Finnish-American anarchist (1893–1952)

Carl Paivio (born Karl Einar Päiviö; 23 November 1893 - April 1952) was a Finnish American labor activist and anarchist. He became known in 1919 during the First Red Scare as Paivio and his fellow anarchist Gust Alonen were convicted of "criminal anarchy" for writing in a radical newspaper. Paivio and Alonen were the first activists convicted in the State of New York for violating the Criminal Anarchy law, although it was passed already in 1902 right after the assassination of the president William McKinley.

== Life ==
Paivio was born in Töysä, and emigrated to the United States as an illegal immigrant at the age of 22. He sailed from Finland via Australia as a crew member of a Finnish merchant ship and boarded Seattle in the fall of 1915. December 1917 Paivio moved to New York City and joined the syndicalist trade union Industrial Workers of the World. He was a member of the Finnish IWW local in the Bronx. It was known as a radical splinter group within the IWW, opposing all centralized power or centralized organization. The group was publishing a Finnish language anarchist paper called Luokkataistelu (The Class Struggle), Paivio was the editor and Gust Alonen worked as the co-editor.

The Lusk Committee raided the IWW Manhattan headquarters on 21 June 1919 and found several copies of the Luokkataistelu paper. The committee was interested on the article ″The Activity of the Rioting Masses″ published in the March edition. Content of this article finally brought Paivio and Alonen the charges of criminal anarchy. The article included the often quoted lines:
A rioting mob is the one and only possible means for organizing a fight in these last open and decisive blood-battles between the capitalists and the working classes.
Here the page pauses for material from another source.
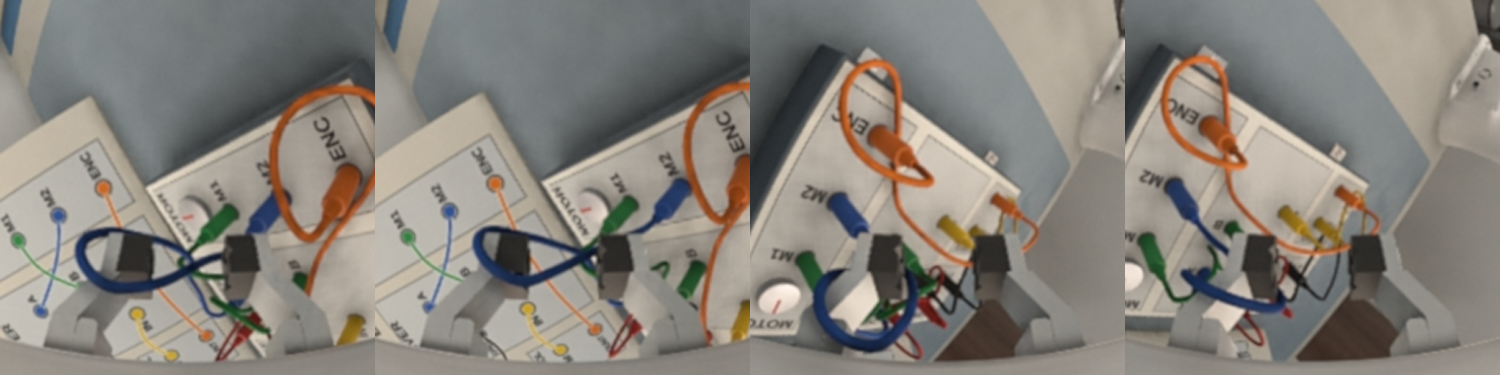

To Hell with the teachings of peaceful revolution. The bloody seizure of power by the working classes is the only possible way, because as long as our enemy is able to raise even one sword a bloodless fight is a day dream.
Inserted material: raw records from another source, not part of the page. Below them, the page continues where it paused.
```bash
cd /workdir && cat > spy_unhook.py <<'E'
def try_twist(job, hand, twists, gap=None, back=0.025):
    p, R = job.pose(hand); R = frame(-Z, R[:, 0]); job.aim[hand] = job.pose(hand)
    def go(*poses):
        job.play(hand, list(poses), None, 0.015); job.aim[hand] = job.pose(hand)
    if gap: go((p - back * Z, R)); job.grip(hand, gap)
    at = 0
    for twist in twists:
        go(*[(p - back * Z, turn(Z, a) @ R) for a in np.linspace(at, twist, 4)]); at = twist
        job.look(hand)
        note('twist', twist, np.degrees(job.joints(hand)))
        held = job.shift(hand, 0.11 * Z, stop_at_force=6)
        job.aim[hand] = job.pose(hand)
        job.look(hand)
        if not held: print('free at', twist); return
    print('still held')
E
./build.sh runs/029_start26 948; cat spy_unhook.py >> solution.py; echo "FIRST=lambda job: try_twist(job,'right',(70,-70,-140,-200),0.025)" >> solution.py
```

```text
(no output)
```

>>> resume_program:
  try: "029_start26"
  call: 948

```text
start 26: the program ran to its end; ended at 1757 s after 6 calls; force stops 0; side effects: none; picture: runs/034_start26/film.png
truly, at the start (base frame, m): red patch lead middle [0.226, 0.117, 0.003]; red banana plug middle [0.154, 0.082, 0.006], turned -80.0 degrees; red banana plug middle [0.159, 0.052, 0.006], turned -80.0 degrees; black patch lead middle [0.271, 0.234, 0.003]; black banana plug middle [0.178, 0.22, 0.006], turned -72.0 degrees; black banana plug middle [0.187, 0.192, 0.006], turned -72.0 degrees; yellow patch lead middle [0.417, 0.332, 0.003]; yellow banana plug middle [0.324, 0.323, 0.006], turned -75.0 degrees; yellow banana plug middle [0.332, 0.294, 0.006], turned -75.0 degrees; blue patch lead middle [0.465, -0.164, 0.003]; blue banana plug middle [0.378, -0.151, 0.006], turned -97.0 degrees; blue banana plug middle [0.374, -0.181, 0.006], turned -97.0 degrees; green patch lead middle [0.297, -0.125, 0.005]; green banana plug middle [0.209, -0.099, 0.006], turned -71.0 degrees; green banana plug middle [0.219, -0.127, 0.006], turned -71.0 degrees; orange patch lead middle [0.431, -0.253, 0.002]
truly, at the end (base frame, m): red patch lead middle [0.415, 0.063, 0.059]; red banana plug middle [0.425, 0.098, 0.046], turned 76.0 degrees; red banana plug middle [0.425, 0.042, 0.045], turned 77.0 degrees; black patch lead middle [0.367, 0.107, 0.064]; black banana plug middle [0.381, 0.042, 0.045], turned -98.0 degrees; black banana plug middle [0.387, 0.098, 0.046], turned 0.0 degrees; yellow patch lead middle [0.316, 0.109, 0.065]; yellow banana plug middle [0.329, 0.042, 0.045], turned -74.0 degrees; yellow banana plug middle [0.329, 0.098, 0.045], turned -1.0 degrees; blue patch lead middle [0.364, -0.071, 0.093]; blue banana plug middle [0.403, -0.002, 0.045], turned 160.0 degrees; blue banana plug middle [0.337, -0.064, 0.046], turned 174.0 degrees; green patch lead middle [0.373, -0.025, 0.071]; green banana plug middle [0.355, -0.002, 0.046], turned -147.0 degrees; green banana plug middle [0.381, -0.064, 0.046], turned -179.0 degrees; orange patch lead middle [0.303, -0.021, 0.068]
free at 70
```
Paivio and Alonen were arrested in August and the trial started on 6 October. On 28 October 1919 Supreme Court Justice Bartow S. Weeks sentenced them to prison terms of from four to eight years for "criminal anarchy". The court also called for the deportation of Paivio and Alonen when their sentences expired, but it was never executed.
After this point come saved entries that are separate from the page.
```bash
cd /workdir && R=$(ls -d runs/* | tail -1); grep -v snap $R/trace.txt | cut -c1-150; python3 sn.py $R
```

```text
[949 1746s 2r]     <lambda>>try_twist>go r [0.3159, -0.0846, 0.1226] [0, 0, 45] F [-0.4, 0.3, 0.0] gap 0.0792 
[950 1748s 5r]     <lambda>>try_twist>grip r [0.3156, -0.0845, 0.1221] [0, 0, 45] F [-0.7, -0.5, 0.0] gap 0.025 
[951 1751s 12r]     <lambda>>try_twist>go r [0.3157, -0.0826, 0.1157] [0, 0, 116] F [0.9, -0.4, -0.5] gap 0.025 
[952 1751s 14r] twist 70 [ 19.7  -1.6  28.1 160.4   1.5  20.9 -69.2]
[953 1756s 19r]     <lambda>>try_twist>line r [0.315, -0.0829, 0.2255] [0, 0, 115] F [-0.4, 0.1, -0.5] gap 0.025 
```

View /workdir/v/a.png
Carl Paivio was released from Clinton Prison in 1923. He continued his activities in several leftist organizations, but according to the autobiography of Elizabeth Gurley Flynn Paivio later moved from anarchism towards communism. He became the national secretary of the Communist Party affiliated Finnish America Mutual Aid Society and was also employed by the International Workers Order. Through the 1930s and 1940s Paivio was a prominent leftist political organizer, lecturer and instructor. During the Second Red Scare led by United States Senator Joseph McCarthy Paivio was held for deportation under the McCarran–Walter Act and kept on Ellis Island, but he died there before he was deported to Finland.